Knowing where your relatives live or your ancestors came from is an important part of any genealogical research. Though German surnames are easily recognized because of the distinctive consonant clusters, knowing from which part of Germany they come from is less obvious. Fortunately you can use online resources to map any German last name, finding which districts of Germany have the greatest concentration of people who share your family's name.
Begin with the Geogen surname-mapping search engine (christoph.stoepel.net/geogen/en/). This site allows you to search for data on any German surname, resulting in detailed maps showing both relative and absolute population densities per district. Geogen also includes a map search to help you find your surname's geographic namesake.

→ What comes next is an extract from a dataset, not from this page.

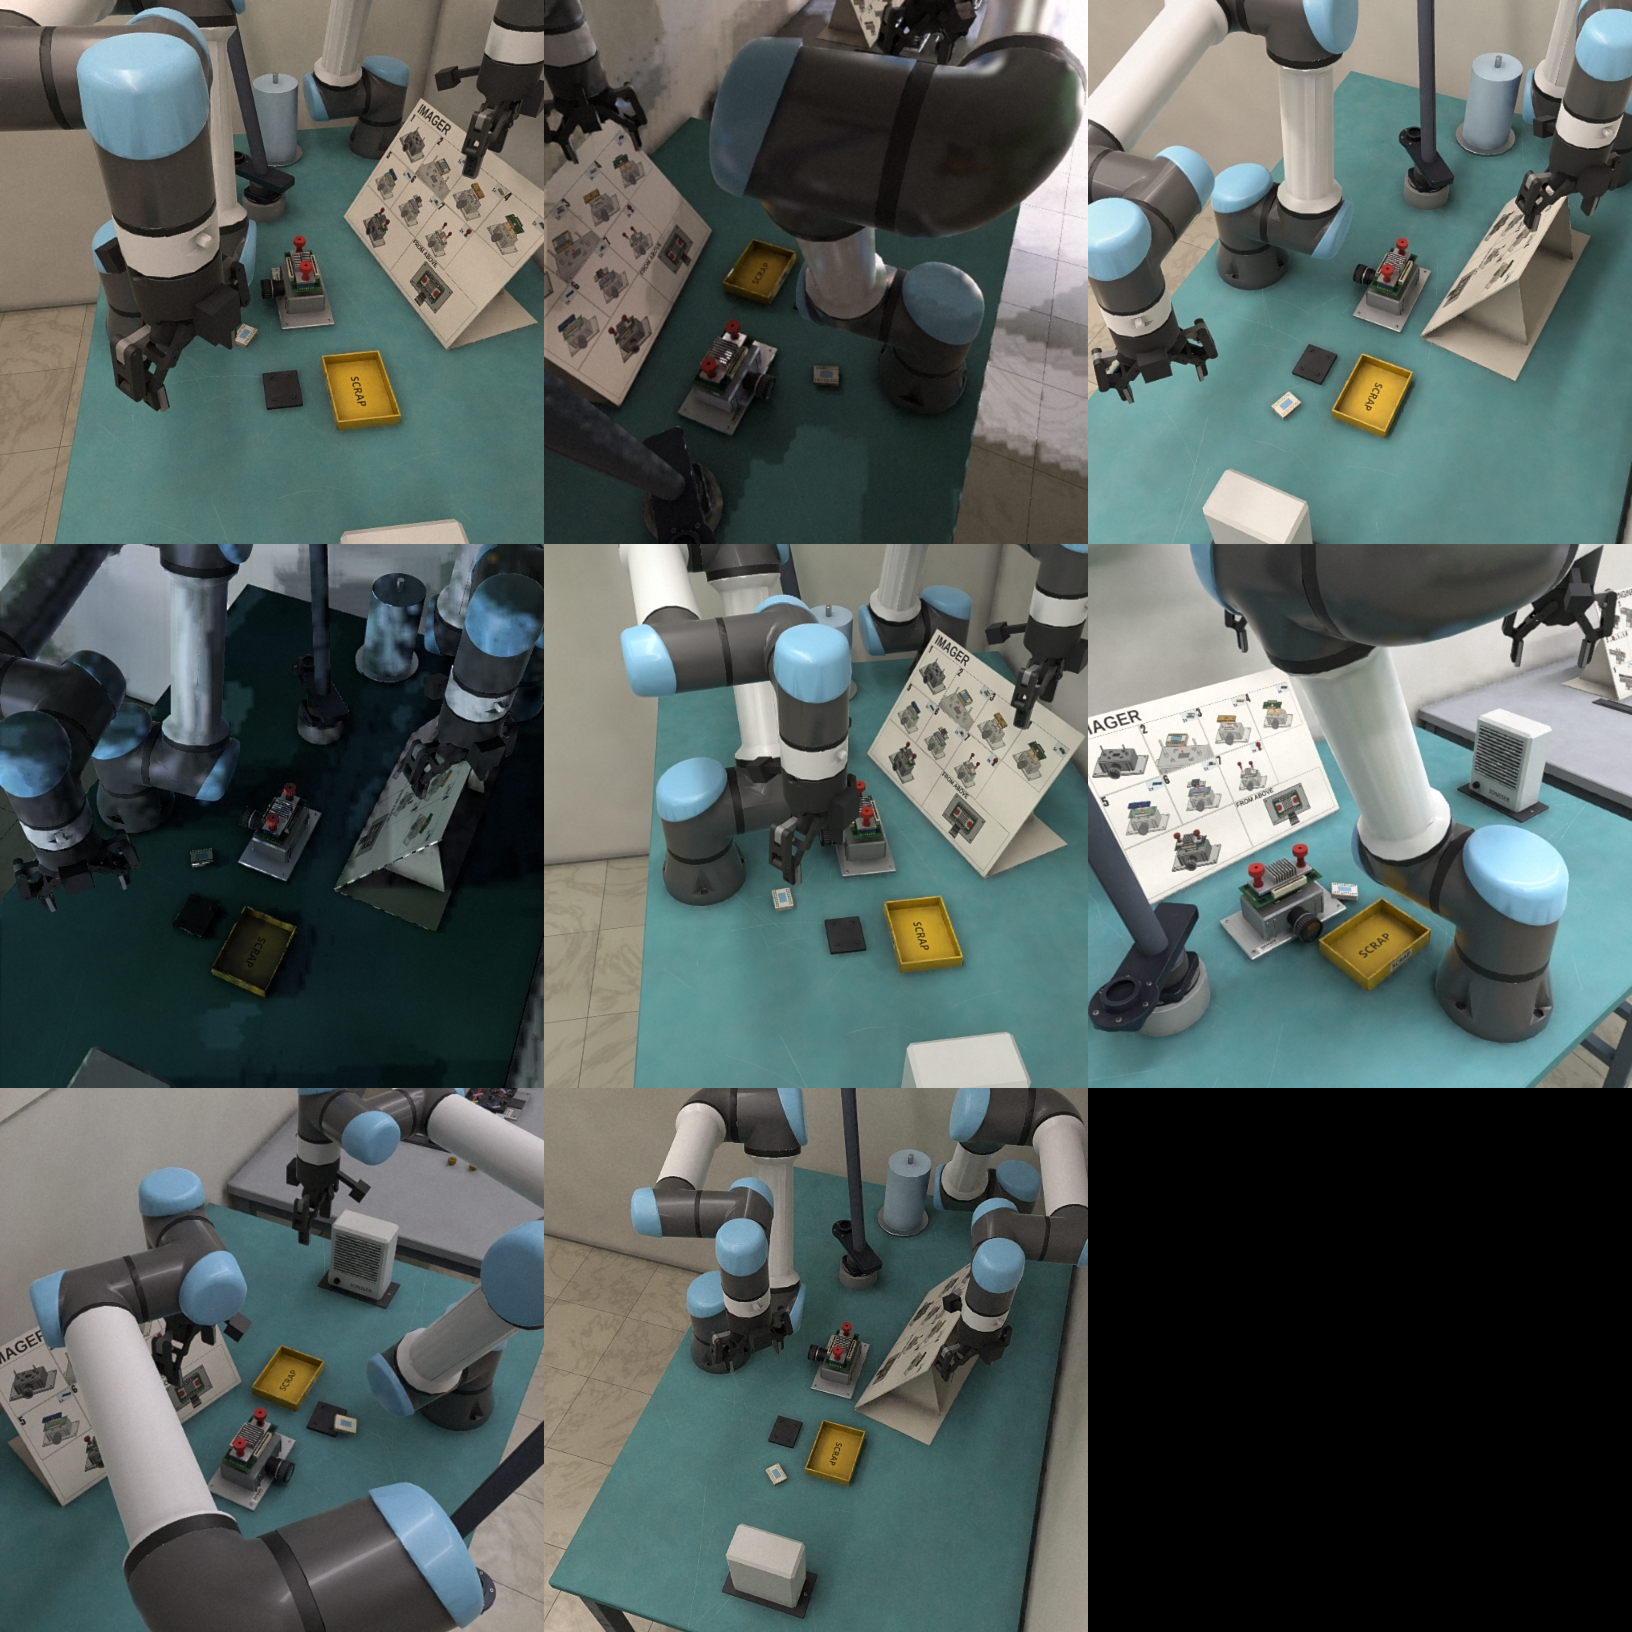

Look at the Homepage Diederich surname distribution maps (h-diedrich.com/namensverteilung). Though limited to a few dozen names, the site provides detailed maps, showing population data for each zip code. If you find your name among the few, the site can help you focus your research. Note the site is German-only, so you'll want to use Google Translate (translate.google.com/) if you don't know the language.
Read the detailed map analysis of your name found at the archive of Thomas Rueffer's German Surnames website (web.archive.org/web/20081218181927). The site contains maps for 140 common surnames less detailed than Geogen's, but with indepth discussion for each map. Also included is a free eBook on the history and origins of German surnames, together with an offer to map your family's name for only $2.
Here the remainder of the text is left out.